Not much has changed in south county over the past decade in terms of population, according to data presented to the panel in charge of redrawing County Council district boundaries.
That process is well under way as the county Reapportionment Commission currently is collecting public input on the new boundaries.
Residents can make comments to the commission at the last of three public hearings, which is scheduled for 7 p.m. Monday, July 25, in Room 126 of the J. C. Penney Conference Center, 1 University Blvd., 63121, on the campus of the University of Missouri-St. Louis.
Comments also can be sent to the Reapportionment Commission by email at email@example.com.
A public hearing was scheduled for Monday evening at Lindbergh High School — after the Call went to press.
The 14-member commission convenes every 10 years, per the county Charter, to rework the council map based on the most recent U.S. census.
Commissioners this time must adjust the boundaries so that each district has a population as close as possible to 142,707, or one-seventh of the total county population of 998,952, as reported in the 2010 census.
According to county Department of Planning data:
Population changed the least in the 6th District, which includes mostly unincorporated south county. Here the population rose to 145,620 in 2010 from 145,178 in 2000 — a 0.3-percent increase. The current population exceeds the district target by 2,913.
The largest change in population is in the 1st District, which includes Ferguson and Jennings. There the population decreased by 7.7 percent, from 145,045 in 2000 to 133,830 in 2010. The current population falls short of the district target by 8,877, the largest variance from that number out of all the districts.
The 7th District produced the second-largest variance — but in the opposite direction. The district, which includes Wildwood and Ballwin, had a 2010 population of 150,730 — a 3.8-percent increase from the 2000 population of 145,149. The current population is 8,023 greater than the district target.

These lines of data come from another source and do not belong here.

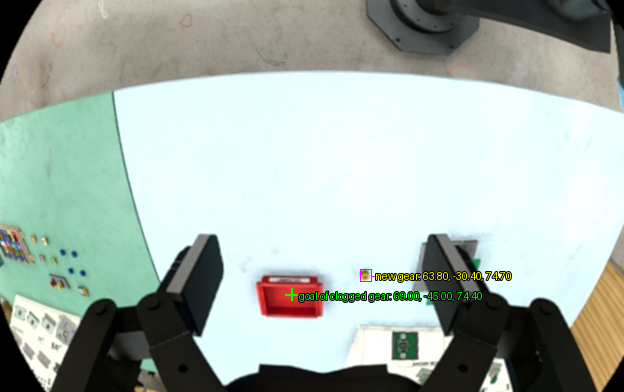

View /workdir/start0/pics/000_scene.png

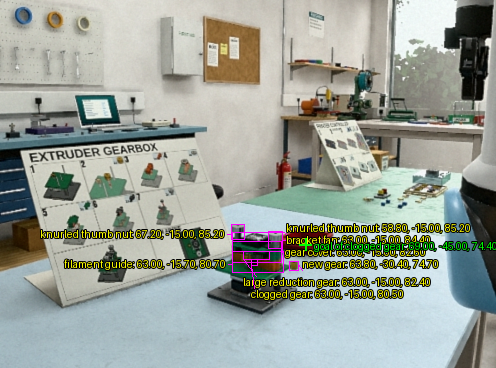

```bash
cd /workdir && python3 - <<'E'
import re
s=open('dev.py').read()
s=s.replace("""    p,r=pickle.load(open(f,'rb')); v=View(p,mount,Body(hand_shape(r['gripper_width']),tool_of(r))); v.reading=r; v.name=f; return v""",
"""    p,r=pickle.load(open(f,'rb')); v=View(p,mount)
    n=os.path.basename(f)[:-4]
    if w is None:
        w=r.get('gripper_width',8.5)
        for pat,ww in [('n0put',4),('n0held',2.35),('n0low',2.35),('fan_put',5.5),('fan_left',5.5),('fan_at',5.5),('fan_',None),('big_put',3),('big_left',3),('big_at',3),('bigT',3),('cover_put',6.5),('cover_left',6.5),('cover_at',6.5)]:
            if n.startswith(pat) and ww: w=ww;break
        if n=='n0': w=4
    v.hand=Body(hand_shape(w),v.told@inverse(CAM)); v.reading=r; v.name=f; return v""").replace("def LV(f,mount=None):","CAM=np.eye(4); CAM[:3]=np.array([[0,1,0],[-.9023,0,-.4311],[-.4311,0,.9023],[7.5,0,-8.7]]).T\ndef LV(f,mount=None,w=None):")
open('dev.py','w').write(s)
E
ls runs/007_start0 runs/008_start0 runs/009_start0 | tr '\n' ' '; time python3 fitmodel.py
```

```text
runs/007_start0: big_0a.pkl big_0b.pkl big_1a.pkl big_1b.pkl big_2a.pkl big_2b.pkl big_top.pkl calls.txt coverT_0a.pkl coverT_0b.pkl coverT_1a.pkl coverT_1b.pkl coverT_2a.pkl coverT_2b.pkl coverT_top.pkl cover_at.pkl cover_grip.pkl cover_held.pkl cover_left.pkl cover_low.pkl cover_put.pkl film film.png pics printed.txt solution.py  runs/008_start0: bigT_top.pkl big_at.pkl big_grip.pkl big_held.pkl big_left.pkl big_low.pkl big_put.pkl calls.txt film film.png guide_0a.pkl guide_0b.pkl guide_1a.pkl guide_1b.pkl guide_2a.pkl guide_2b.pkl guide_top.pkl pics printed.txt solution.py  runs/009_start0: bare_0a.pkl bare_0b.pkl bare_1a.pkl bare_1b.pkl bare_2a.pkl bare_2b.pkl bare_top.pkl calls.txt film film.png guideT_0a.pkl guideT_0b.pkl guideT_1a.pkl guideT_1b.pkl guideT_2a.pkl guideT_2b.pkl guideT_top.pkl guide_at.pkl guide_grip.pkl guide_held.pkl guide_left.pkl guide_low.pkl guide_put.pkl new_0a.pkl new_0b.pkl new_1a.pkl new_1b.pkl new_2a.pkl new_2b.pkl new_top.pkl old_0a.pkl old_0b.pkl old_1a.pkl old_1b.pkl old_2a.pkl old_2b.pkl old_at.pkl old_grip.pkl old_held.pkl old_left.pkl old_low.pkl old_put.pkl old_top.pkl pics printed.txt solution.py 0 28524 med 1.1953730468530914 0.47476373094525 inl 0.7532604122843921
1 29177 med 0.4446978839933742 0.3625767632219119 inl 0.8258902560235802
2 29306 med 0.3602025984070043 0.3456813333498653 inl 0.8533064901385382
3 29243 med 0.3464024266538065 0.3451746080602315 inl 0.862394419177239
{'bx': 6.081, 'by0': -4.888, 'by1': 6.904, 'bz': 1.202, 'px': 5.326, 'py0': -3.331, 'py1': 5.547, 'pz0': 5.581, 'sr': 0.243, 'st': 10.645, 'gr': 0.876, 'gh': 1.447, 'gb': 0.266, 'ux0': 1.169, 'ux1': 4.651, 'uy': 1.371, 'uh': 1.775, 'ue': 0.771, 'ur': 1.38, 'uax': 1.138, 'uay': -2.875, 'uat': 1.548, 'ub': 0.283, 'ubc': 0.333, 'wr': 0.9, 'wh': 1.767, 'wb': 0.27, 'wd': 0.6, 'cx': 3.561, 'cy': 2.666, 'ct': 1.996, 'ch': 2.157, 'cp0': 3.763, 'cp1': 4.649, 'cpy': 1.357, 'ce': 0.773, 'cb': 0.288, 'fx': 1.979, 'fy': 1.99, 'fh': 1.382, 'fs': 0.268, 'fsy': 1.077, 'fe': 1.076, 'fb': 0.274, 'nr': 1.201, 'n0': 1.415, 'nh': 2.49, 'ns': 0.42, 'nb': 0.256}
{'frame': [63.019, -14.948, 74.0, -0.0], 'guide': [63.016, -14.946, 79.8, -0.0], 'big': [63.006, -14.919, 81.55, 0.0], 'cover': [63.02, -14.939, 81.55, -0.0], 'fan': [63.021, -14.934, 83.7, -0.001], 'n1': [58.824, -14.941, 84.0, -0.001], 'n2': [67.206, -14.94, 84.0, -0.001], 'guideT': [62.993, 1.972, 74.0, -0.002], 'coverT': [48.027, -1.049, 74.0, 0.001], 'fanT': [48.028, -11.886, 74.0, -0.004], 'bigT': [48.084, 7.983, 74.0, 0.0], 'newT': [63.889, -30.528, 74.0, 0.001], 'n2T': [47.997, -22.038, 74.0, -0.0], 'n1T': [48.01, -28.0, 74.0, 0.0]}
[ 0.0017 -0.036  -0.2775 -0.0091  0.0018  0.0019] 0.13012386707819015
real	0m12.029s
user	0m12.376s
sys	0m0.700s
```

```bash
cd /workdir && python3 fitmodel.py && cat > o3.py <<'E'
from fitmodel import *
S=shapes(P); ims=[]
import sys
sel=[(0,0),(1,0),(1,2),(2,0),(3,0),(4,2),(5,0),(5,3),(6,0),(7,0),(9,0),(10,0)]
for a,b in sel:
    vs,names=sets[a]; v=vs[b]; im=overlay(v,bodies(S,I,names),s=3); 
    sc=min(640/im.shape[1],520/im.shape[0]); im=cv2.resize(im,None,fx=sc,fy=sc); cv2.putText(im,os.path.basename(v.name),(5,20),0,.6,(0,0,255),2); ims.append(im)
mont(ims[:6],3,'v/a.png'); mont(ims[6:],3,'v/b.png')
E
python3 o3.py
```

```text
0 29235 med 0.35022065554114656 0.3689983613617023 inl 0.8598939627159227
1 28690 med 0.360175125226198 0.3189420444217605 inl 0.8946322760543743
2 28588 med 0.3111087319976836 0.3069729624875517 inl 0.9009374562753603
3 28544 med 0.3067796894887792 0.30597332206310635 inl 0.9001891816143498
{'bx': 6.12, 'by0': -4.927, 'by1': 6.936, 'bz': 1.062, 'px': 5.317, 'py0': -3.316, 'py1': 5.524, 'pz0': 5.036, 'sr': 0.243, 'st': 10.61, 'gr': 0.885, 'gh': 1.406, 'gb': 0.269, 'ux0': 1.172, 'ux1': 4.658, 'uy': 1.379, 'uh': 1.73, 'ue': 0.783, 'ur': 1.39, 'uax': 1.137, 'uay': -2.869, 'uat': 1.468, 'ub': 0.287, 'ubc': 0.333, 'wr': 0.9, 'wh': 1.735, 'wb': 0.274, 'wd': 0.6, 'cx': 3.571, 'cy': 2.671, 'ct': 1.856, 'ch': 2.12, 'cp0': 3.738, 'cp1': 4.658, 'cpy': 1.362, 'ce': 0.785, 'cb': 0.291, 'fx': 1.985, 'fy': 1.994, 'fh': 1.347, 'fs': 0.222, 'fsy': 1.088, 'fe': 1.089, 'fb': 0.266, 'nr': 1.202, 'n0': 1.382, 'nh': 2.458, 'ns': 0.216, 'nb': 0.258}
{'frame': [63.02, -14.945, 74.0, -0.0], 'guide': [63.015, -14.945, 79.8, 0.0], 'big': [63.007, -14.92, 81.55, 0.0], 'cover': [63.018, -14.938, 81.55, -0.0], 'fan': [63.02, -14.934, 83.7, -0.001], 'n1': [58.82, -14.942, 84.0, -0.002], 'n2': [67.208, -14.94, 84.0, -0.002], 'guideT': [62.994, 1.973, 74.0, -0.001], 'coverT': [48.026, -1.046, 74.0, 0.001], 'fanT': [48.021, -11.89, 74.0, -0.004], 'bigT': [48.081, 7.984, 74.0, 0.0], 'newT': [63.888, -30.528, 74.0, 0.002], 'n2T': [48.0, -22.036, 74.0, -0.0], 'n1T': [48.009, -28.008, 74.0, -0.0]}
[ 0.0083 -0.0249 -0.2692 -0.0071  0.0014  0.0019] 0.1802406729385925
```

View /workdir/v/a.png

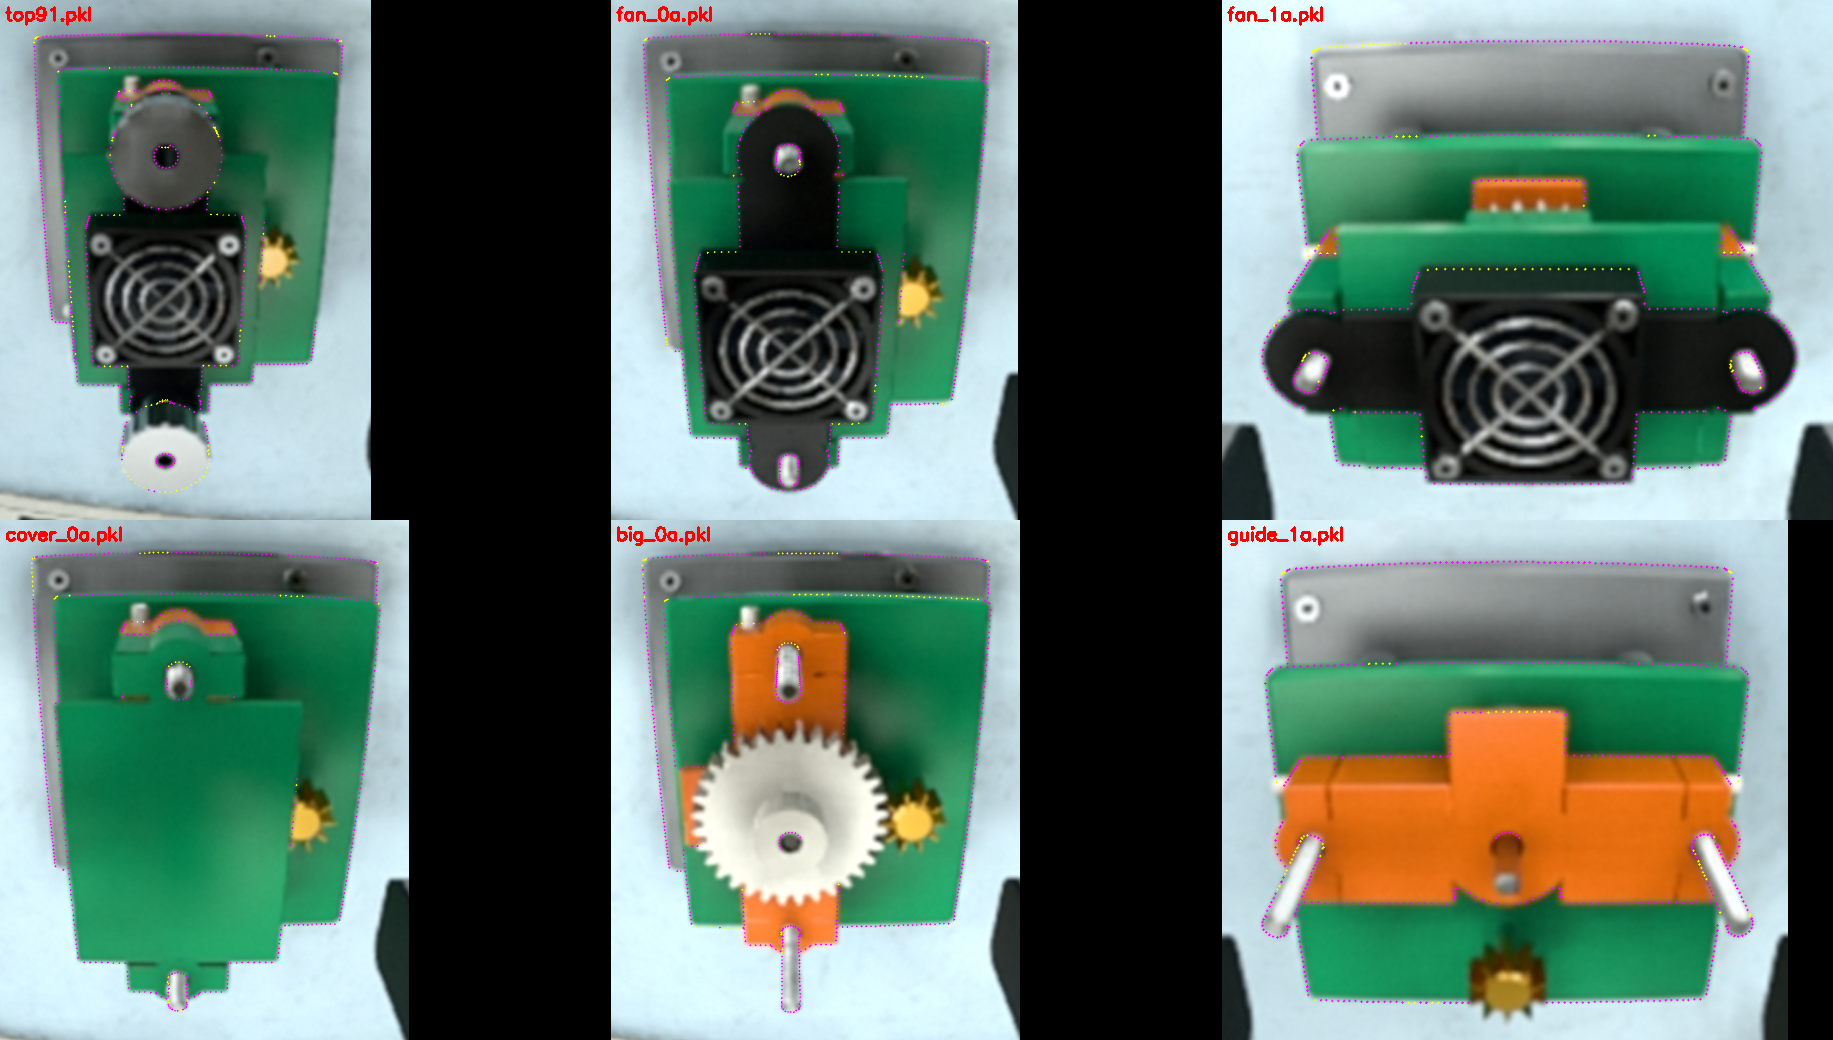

The smallest variance is in the 5th District, which includes Clayton and Webster Groves. The population fell to 142,317 in 2010 from 145,092 in 2000 — a nearly 2-percent decrease. The new number is 390 less than the district target.
In the 2nd District, which includes Bridgeton and St. Ann, the population decreased to 139,060 in 2010 from 145,239 in 2000 — a 4.3-percent decline. The current population falls short of the district target by 3,647.
The 3rd District, which includes Creve Coeur and Des Peres, experienced a 1.4-percent increase in population, from 145,236 in 2000 to 147,228 in 2010. The new population exceeds the district target by 4,521.
In the 4th District, which includes Florissant and Black Jack, the population decreased to 140,167 in 2010 from 145,376 in 2000 — a 3.6-percent decline. The current population is 2,540 less than the district target.
The total county population decreased to 998,952 in 2010 from 1,026,300 in 2000 — a 1.7-percent drop.
Total municipal population decreased by 2.2 percent, from 694,860 in 2000 to 679,262 in 2010.
Unincorporated areas saw a 0.5-percent decrease in population, from 321,440 in 2000 to 319,692 in 2010.
County Executive Charlie Dooley in May appointed one Democrat and one Republican from each of the seven council districts to serve on the Reapportionment Commission from lists provided by each party’s central committee, as required by the Charter. Commission members are:
1st District: Former state Rep. Donald Calloway of Bel-Nor, Democrat, and Sarah Davoli, University Township committeewoman, Republican.
2nd District: Rhoda Gwaltney, Democrat, and Becky Buwalda, Airport Township committeewoman, Republican.
3rd District: Former state Rep. Sam Page of Creve Coeur, Democrat, and Jeff Yorg, Republican.
4th District: James McHugh, Democrat, and Bryan Koen, Florissant Township committeeman, Republican.
5th District: Art Martin, Democrat, and David Stokes, Republican.
6th District: Former County Councilman Jeff Wagener, Democrat, and former state Rep. Jack Goldman, Republican.
7th District: Francis “Butch” Miller, Democrat, and former state Rep. Allen Icet of Wildwood, Republican.
Calloway and Icet are the commission’s co-chairs.
After this month’s public hearings, the commission will begin deliberating over new boundaries in August and September and may come up with several alternative maps, according to Icet. Those options will go out to the public in October for final comment, he said.
“And then I believe Nov. 1 is the deadline set for the commission that we will have to attempt to agree and put a specific map forward,” Icet said at the commission’s first public hearing last week in Clayton.
The new map must receive nine affirmative votes from the commission to win approval.
Ten years ago, the previous Reapportionment Commission deadlocked along party lines on a new map during a seven-hour meeting that concluded at 1 a.m. on the Dec. 28, 2001, deadline. New council-district boundaries were established by U.S. District Judge Catharine Perry in February 2002.